Pollsters, generally speaking, like to talk about their research with a language of dispassionate objectivity. They like to think of themselves as scientists in a laboratory, placing the social and political phenomena of the world under a powerful microscope. As a means of approaching their research, this is the correct approach.
But it is also something of a deception. To do this research, researchers need to obtain resources from those who will fund it. Those funders will have their own incentives for doing the research, and might direct researchers to cut, add, or change questions. They might ask researchers to cut methodological corners for the sake of cutting costs. Some pollsters will be more receptive to such pressures than others. Some sponsors will give pollsters more autonomy than others. Such decisions underline how survey research is a tool to understand social and political phenomena, but still is shaped by the social and political (and economic!) constraints of that world.
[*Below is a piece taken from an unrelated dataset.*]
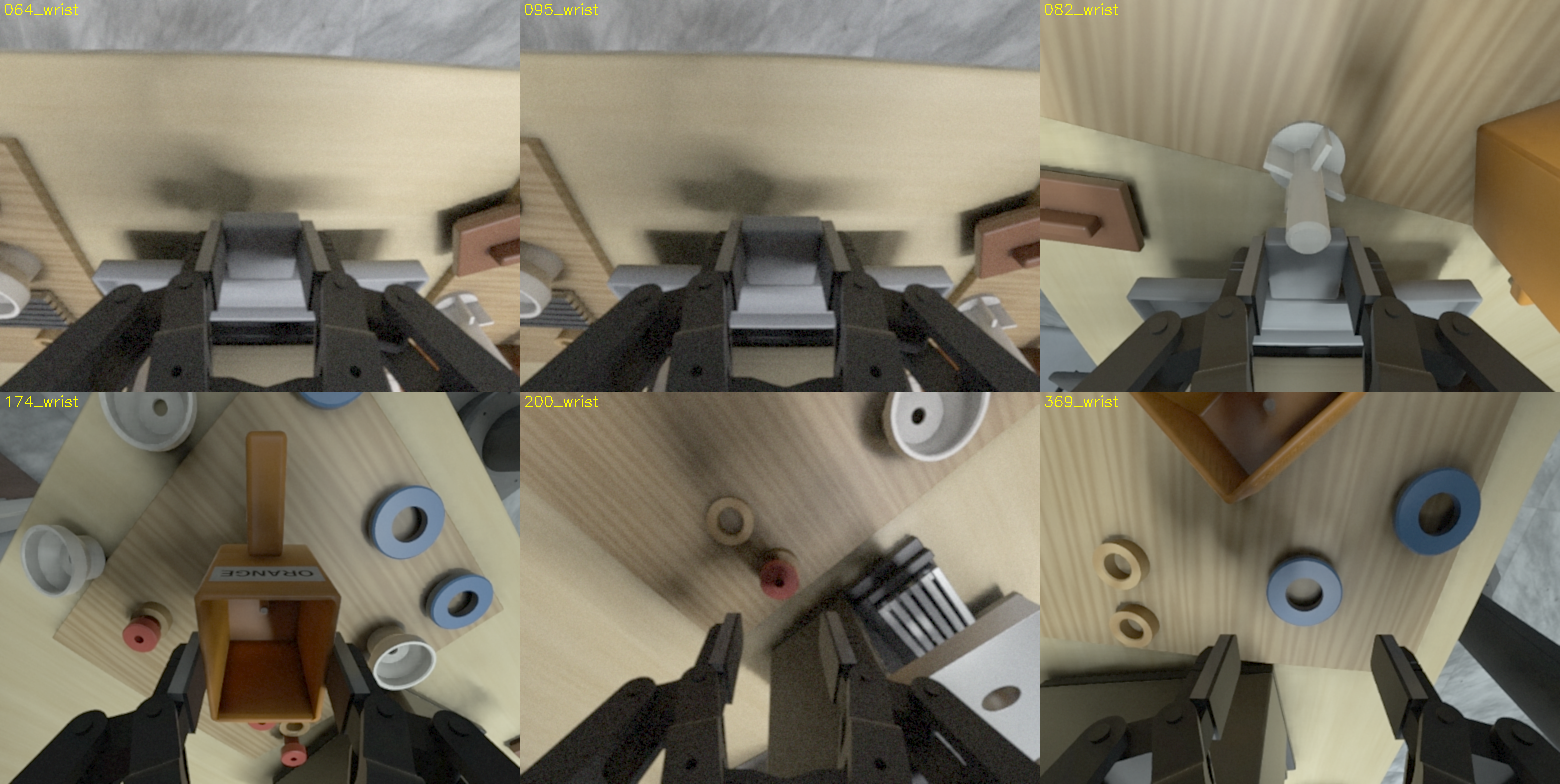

For my two cents, survey research is a valuable and precise means of studying our societies. But it still has limits. When survey researchers talk up their craft as if it is an exact science, rather than a precise but imperfect tool of measurement, they are building up expectations that ultimately cannot be met. This is especially the case when the topic under study is the volatile and evolving world of Indian politics, which political scientists are still grappling to comprehend.
I am not sure exactly how to incorporate such “big picture” thoughts into my research. Perhaps they are beyond my bailiwick. Nonetheless, they are thoughts I am left with at the end of 2015.
A happy holidays and joyful new year to all of you.